Изменить размер шрифта - +
Но эти занятия казались ему чем-то нереальным, и как он ни старался, поверить в их значительность никак не мог. Иногда Ньюмен начинал бояться, что у него неладно с головой: чего доброго, началось размягчение мозга, и ему не суждено больше ворочать делами. Эта мысль возвращалась к нему с утомительной настойчивостью. Вот, значит, что сделало с ним предательство Беллегардов — он превратился в безнадежного, беспомощного кисляя, никому не нужного и противного себе самому. Мучаясь от безделья и не находя себе места, он вернулся из Сан-Франциско в Нью-Йорк, а там просидел три дня в вестибюле своей гостиницы, наблюдая сквозь сплошную стеклянную стену за бесконечным потоком хорошеньких стройных девушек в туалетах, напоминавших парижские, спешащих по улице с покупками в руках. Через три дня он вернулся в Сан-Франциско и тут же пожалел об этом. Делать ему было нечего, его прежние занятия больше для него не существовали, а новых, как ему думалось, он не найдет никогда. «Здесь мне нечего делать», — говорил он себе время от времени, а вот за океаном его еще ждет дело — дело, которое он намеренно не довел до конца, желая убедиться, не образуется ли все само по себе. Но ничего не образовывалось — обида стучала в висках и терзала сердце, она звенела у него в ушах и маячила перед глазами. Она мешала принимать решения и строить планы. Обида не исчезала, словно упорный призрак, молча требующий предать его прах земле. Пока с этой обидой не будет покончено, он не сможет заняться ничем другим.
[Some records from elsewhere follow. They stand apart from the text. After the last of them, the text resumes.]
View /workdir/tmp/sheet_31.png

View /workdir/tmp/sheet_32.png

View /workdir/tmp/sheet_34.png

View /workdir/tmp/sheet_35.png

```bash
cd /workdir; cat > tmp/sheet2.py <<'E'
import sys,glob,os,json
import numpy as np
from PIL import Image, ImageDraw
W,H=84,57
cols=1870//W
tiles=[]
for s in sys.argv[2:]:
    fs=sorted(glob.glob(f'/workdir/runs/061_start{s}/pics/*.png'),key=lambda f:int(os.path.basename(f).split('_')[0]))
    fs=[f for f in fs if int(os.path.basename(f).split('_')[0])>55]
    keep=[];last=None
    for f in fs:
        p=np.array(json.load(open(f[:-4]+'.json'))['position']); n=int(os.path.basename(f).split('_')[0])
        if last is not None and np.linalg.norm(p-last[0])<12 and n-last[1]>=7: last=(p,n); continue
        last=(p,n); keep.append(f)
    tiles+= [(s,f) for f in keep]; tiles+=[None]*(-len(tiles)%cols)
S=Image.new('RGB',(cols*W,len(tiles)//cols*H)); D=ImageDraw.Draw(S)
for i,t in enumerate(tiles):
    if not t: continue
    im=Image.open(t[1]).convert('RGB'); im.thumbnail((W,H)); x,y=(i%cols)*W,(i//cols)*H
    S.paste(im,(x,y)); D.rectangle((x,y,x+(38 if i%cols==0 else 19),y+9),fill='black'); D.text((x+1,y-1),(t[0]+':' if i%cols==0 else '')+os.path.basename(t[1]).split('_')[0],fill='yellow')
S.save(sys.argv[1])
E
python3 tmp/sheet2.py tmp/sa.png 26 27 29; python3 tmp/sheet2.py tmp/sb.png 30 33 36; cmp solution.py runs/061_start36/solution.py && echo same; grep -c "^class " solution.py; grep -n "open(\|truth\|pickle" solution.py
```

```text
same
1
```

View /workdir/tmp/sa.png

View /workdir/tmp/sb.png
Однажды в конце зимы, после длительного перерыва, он получил письмо от миссис Тристрам, которой явно руководило милосердное желание развлечь и утешить своего корреспондента. В письме сообщались разные парижские сплетни, сведения о генерале Паккарде, о мисс Китти Апджон, перечислялись новые пьесы, идущие в театре, а также содержалась приписка от мистера Тристрама, который уезжал на месяц в Ниццу. Затем следовал росчерк миссис Тристрам, а ниже — постскриптум. Он состоял из следующих строк: «Три дня назад я узнала от своего друга аббата Обера, что на прошлой неделе мадам де Сентре приняла постриг и стала монахиней Ордена кармелиток. Это произошло в день ее рождения, ей исполнилось двадцать семь лет. Она приняла имя своей покровительницы — св. Вероники. Перед сестрой Вероникой еще целая долгая жизнь».

Ньюмен получил это письмо утром, а вечером выехал в Париж. Письмо разбередило рану, и боль жгла его так же, как в первые дни. И все время, что продолжалось его печальное путешествие, Ньюмена не покидала мысль о «долгой жизни», которую мадам де Сентре предстоит провести за тюремными стенами, и что его место — у этих стен. Отныне он останется в Париже навсегда; он сможет обрести своеобразное удовлетворение от сознания, что если ее нет рядом, то, по крайней мере, ее каменная гробница поблизости. Неожиданно, без предупреждения он свалился на голову миссис Хлебс, которая в одиночестве неусыпно охраняла его огромную пустую квартиру на бульваре Османна. Комнаты были вылизаны, словно улицы в голландской деревне; миссис Хлебс следила, чтобы нигде не осталось ни пылинки, — это была теперь ее единственная обязанность. Однако она не жаловалась на одиночество, будучи убеждена, что слуга является неким таинственно устроенным механизмом и экономке сетовать на отсутствие хозяина так же нелепо, как часам обижаться, если их забыли завести. Редкие часы, думала миссис Хлебс, идут без единой остановки, равно как нет и таких слуг, которые могли бы постоянно купаться в отраженном свете успехов своего неутомимого хозяина. Однако она решилась высказать робкую надежду, что Ньюмен, может быть, некоторое время поживет в Париже. Ньюмен накрыл ее руку своей и ласково сжал ее.

— Я останусь здесь навсегда, — заявил он.

Затем он отправился к миссис Тристрам, которой телеграфировал о своем приезде, так что она уже ждала его. С минуту она оглядывала гостя, потом покачала головой.